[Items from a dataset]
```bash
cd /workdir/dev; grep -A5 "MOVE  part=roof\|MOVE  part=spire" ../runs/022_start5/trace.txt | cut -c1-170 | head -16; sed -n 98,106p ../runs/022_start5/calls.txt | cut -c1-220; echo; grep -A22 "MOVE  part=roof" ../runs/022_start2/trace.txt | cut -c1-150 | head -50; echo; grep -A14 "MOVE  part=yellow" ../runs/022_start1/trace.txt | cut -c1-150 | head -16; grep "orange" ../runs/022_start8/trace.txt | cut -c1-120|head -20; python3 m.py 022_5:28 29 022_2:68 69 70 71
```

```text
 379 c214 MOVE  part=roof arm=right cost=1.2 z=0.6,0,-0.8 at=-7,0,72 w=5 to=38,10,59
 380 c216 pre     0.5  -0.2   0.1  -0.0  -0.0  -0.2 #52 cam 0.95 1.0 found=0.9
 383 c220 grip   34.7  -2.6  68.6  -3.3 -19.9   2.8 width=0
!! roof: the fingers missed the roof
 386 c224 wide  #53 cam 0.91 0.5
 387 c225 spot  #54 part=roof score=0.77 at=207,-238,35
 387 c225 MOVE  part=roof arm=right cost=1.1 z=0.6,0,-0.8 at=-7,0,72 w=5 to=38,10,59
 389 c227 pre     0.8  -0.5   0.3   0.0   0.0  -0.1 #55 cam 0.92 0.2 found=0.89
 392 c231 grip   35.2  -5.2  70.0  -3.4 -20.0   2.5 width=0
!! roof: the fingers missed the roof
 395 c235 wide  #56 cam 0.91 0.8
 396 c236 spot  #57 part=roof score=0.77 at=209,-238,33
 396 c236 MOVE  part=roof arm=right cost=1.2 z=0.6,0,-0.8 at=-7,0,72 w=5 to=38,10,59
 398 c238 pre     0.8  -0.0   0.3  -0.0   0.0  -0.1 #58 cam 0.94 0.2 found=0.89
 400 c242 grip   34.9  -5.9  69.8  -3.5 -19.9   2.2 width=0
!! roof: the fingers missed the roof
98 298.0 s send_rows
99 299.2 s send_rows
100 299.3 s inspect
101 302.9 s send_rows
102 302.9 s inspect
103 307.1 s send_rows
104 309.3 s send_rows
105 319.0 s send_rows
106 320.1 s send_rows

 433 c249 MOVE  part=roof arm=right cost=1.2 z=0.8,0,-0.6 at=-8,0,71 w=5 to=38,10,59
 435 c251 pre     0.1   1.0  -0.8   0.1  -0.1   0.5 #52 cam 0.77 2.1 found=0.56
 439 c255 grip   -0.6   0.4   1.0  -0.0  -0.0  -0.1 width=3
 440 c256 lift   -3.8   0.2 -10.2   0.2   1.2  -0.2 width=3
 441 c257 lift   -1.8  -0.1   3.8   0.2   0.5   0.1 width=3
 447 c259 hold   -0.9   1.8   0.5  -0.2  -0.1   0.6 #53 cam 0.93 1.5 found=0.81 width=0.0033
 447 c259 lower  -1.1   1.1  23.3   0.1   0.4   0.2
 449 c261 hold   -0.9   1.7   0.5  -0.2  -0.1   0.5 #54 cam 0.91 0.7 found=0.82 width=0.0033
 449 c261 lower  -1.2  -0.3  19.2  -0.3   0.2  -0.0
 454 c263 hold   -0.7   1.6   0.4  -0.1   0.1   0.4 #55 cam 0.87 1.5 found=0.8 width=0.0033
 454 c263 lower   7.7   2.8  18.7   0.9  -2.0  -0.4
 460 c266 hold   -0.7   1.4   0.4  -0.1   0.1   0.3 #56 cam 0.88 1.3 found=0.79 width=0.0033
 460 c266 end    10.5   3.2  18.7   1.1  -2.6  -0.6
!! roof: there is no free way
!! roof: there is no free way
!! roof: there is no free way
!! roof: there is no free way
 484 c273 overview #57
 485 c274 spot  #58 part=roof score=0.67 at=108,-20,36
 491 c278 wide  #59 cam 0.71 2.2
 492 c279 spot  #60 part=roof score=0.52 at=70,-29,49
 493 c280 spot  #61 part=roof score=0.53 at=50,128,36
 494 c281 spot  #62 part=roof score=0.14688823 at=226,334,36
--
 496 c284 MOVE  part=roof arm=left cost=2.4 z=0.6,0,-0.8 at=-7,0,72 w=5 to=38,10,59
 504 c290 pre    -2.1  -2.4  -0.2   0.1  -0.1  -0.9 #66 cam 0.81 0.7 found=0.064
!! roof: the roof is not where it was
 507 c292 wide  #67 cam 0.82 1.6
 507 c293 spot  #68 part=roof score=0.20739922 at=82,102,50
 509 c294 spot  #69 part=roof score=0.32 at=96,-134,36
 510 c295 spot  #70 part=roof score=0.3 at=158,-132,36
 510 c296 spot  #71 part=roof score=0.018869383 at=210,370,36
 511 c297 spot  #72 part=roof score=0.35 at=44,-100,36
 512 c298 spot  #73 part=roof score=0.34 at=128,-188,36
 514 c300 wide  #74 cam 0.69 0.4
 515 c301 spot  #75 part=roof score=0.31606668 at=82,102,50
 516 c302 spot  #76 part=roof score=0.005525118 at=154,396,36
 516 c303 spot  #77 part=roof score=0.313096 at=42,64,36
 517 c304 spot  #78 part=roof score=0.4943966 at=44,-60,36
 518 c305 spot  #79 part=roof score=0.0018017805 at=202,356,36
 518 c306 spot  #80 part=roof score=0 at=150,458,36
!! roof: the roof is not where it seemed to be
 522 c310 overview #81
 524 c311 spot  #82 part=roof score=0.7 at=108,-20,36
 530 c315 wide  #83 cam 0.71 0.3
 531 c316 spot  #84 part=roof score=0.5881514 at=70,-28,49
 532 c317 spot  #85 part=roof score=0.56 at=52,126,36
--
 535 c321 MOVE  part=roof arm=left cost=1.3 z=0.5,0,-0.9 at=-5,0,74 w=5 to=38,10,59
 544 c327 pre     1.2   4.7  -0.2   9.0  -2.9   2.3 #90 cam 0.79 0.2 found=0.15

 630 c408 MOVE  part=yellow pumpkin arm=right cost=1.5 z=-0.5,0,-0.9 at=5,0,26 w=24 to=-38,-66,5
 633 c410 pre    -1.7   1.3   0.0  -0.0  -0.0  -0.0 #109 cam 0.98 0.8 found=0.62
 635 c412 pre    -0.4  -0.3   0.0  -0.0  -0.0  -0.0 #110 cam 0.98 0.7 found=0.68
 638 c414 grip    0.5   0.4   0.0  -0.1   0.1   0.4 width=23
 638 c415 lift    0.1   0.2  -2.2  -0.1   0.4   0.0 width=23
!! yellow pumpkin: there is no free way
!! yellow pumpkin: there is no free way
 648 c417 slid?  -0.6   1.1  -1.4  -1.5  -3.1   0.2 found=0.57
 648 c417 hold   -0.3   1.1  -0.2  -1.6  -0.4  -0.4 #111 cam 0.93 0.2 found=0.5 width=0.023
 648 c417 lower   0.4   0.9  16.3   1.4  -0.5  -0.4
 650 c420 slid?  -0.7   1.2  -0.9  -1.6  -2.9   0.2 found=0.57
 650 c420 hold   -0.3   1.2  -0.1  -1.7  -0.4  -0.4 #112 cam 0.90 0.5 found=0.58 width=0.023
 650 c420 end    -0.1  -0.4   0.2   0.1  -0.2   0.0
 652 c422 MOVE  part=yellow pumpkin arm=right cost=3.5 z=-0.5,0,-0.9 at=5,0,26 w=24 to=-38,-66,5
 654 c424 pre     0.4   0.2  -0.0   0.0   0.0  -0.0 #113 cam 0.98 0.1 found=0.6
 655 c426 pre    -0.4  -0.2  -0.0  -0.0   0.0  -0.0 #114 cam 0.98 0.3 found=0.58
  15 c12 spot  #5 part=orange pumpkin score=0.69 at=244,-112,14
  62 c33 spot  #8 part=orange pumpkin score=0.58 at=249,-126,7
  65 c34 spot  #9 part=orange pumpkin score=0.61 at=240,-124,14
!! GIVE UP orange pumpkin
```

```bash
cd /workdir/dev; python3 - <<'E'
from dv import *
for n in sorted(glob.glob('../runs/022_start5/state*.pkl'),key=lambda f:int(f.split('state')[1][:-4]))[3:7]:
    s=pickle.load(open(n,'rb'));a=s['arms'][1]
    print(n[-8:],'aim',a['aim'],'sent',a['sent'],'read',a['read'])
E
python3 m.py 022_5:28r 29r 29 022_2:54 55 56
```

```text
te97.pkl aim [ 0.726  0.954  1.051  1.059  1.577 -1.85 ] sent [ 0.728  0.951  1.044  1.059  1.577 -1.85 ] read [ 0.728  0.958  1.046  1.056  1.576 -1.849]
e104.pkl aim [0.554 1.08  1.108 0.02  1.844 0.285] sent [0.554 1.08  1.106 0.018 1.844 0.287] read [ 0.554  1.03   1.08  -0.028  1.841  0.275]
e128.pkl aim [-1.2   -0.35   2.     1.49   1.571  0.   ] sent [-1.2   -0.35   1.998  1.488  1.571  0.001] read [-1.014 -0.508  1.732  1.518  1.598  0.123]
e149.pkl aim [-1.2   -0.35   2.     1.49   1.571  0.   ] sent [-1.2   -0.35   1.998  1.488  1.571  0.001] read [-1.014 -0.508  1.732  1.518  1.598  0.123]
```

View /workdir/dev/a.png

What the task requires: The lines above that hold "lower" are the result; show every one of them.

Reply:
 447 c259 lower  -1.1   1.1  23.3   0.1   0.4   0.2
 449 c261 lower  -1.2  -0.3  19.2  -0.3   0.2  -0.0
 454 c263 lower   7.7   2.8  18.7   0.9  -2.0  -0.4
 648 c417 lower   0.4   0.9  16.3   1.4  -0.5  -0.4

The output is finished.